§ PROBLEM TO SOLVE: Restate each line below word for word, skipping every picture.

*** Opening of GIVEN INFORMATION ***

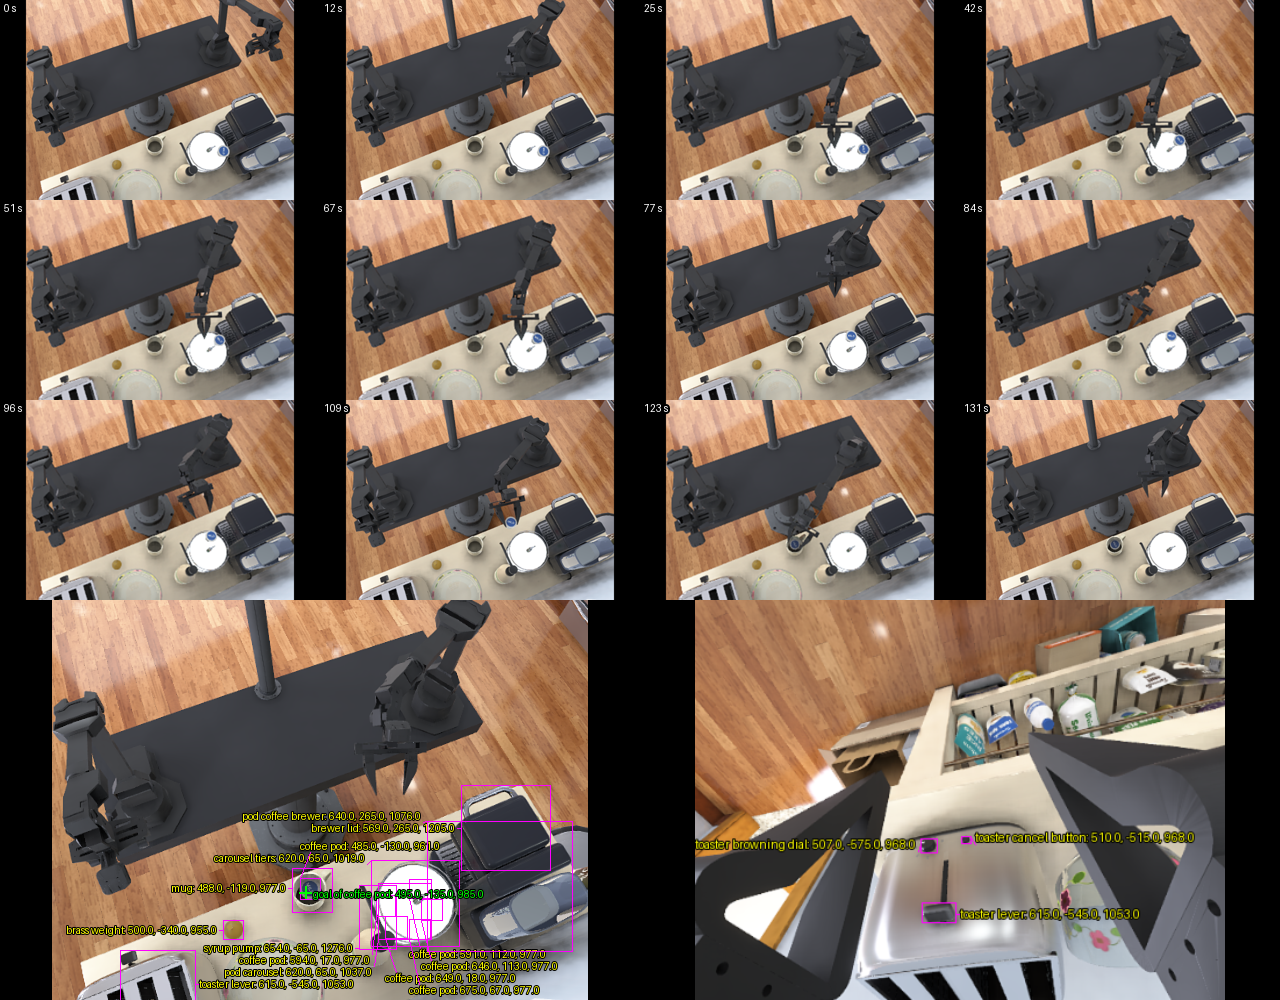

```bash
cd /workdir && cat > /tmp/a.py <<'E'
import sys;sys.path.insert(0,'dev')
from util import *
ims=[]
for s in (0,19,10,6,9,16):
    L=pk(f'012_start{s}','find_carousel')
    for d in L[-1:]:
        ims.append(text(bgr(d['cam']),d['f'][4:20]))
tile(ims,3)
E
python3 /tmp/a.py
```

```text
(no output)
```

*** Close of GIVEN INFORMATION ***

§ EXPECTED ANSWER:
```bash
cd /workdir && cat > /tmp/a.py <<'E'
import sys;sys.path.insert(0,'dev')
from util import *
ims=[]
for s in (0,19,10,6,9,16):
    L=pk(f'012_start{s}','find_carousel')
    for d in L[-1:]:
        ims.append(text(bgr(d['cam']),d['f'][4:20]))
tile(ims,3)
E
python3 /tmp/a.py
```

```text
(no output)
```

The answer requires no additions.